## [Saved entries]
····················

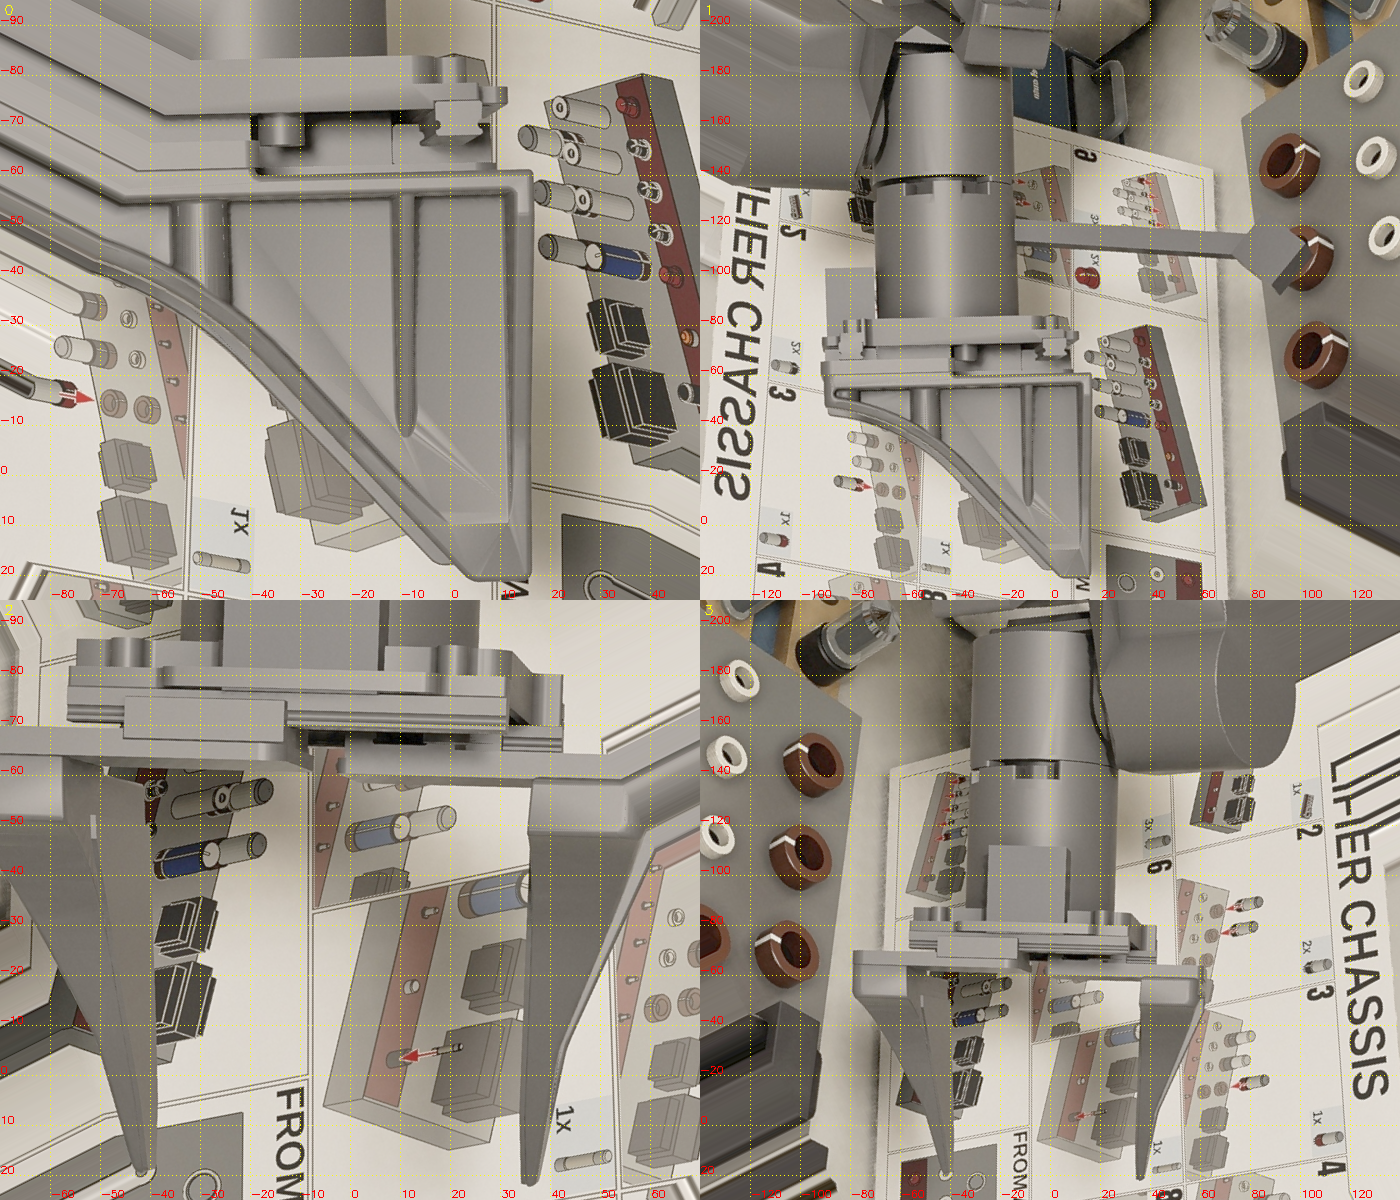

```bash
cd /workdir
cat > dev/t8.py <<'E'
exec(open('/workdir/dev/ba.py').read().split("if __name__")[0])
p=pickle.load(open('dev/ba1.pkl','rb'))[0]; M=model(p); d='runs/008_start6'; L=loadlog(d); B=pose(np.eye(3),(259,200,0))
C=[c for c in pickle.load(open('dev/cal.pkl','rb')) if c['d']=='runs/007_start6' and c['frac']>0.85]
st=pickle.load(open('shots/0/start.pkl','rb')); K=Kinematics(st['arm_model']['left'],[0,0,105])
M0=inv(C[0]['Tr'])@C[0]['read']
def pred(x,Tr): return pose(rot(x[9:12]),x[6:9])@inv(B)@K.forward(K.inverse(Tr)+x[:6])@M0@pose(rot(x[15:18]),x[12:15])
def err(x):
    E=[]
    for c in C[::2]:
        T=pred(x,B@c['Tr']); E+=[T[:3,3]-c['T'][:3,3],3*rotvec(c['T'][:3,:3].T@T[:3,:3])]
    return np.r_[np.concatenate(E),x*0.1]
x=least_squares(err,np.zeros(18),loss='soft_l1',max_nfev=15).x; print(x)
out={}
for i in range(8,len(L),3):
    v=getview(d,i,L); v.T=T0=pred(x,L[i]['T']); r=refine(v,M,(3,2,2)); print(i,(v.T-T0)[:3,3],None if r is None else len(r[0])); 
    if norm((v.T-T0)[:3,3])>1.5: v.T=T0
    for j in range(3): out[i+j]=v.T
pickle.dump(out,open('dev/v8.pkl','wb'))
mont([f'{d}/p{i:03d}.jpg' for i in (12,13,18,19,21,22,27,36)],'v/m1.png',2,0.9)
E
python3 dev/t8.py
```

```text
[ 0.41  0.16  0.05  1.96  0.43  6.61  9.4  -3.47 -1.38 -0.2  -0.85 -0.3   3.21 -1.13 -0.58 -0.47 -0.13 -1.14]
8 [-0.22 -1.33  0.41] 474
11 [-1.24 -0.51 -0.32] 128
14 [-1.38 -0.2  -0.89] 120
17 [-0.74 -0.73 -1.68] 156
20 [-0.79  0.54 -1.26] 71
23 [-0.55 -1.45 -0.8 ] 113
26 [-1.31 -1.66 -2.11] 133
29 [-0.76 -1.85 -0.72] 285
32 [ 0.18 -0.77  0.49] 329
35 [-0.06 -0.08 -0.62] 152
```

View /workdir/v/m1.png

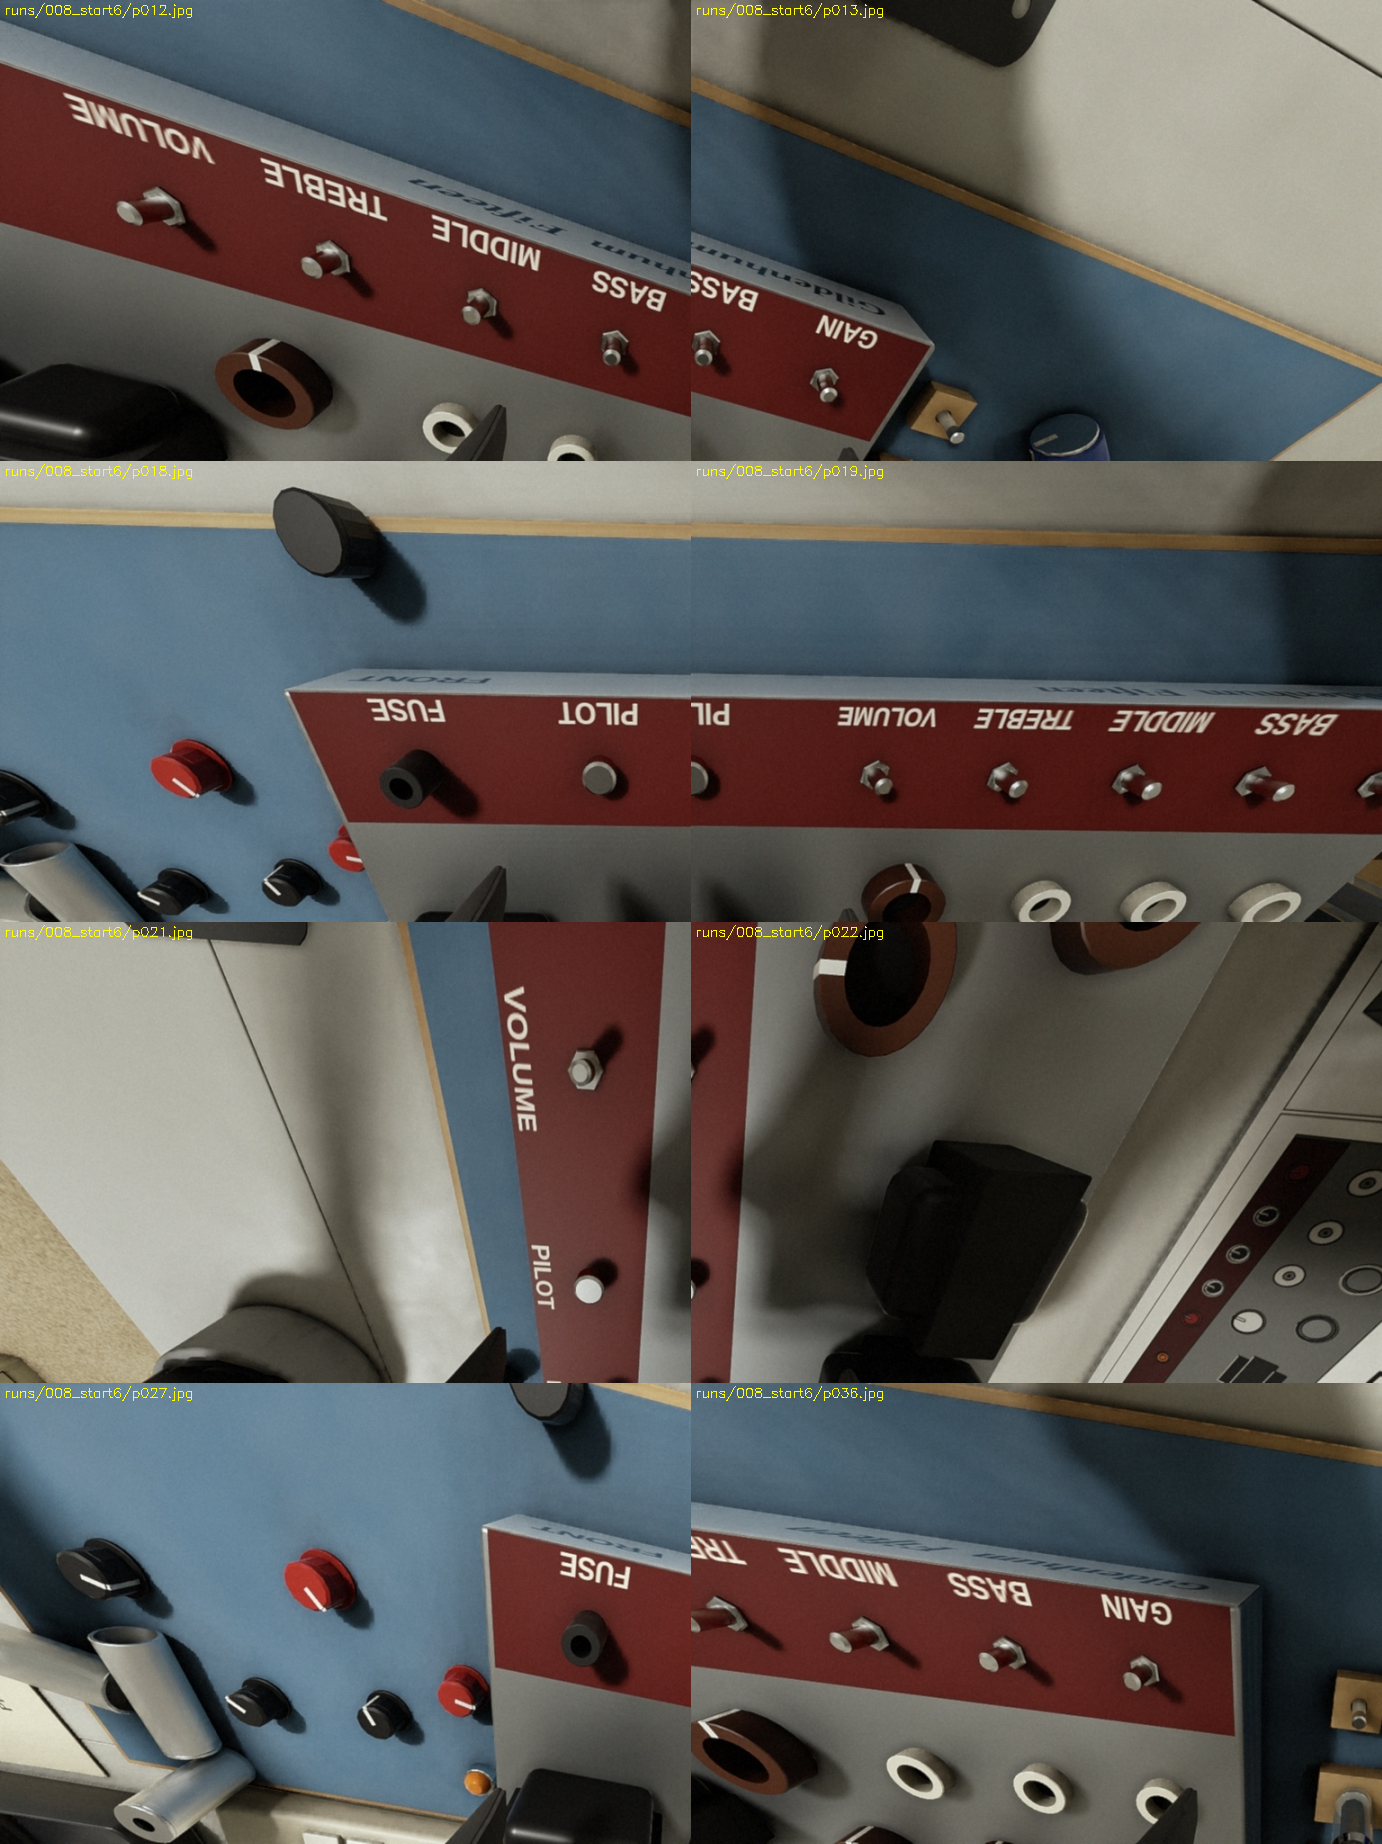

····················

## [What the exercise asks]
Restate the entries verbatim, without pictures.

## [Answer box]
```bash
cd /workdir
cat > dev/t8.py <<'E'
exec(open('/workdir/dev/ba.py').read().split("if __name__")[0])
p=pickle.load(open('dev/ba1.pkl','rb'))[0]; M=model(p); d='runs/008_start6'; L=loadlog(d); B=pose(np.eye(3),(259,200,0))
C=[c for c in pickle.load(open('dev/cal.pkl','rb')) if c['d']=='runs/007_start6' and c['frac']>0.85]
st=pickle.load(open('shots/0/start.pkl','rb')); K=Kinematics(st['arm_model']['left'],[0,0,105])
M0=inv(C[0]['Tr'])@C[0]['read']
def pred(x,Tr): return pose(rot(x[9:12]),x[6:9])@inv(B)@K.forward(K.inverse(Tr)+x[:6])@M0@pose(rot(x[15:18]),x[12:15])
def err(x):
    E=[]
    for c in C[::2]:
        T=pred(x,B@c['Tr']); E+=[T[:3,3]-c['T'][:3,3],3*rotvec(c['T'][:3,:3].T@T[:3,:3])]
    return np.r_[np.concatenate(E),x*0.1]
x=least_squares(err,np.zeros(18),loss='soft_l1',max_nfev=15).x; print(x)
out={}
for i in range(8,len(L),3):
    v=getview(d,i,L); v.T=T0=pred(x,L[i]['T']); r=refine(v,M,(3,2,2)); print(i,(v.T-T0)[:3,3],None if r is None else len(r[0])); 
    if norm((v.T-T0)[:3,3])>1.5: v.T=T0
    for j in range(3): out[i+j]=v.T
pickle.dump(out,open('dev/v8.pkl','wb'))
mont([f'{d}/p{i:03d}.jpg' for i in (12,13,18,19,21,22,27,36)],'v/m1.png',2,0.9)
E
python3 dev/t8.py
```

```text
[ 0.41  0.16  0.05  1.96  0.43  6.61  9.4  -3.47 -1.38 -0.2  -0.85 -0.3   3.21 -1.13 -0.58 -0.47 -0.13 -1.14]
8 [-0.22 -1.33  0.41] 474
11 [-1.24 -0.51 -0.32] 128
14 [-1.38 -0.2  -0.89] 120
17 [-0.74 -0.73 -1.68] 156
20 [-0.79  0.54 -1.26] 71
23 [-0.55 -1.45 -0.8 ] 113
26 [-1.31 -1.66 -2.11] 133
29 [-0.76 -1.85 -0.72] 285
32 [ 0.18 -0.77  0.49] 329
35 [-0.06 -0.08 -0.62] 152
```

View /workdir/v/m1.png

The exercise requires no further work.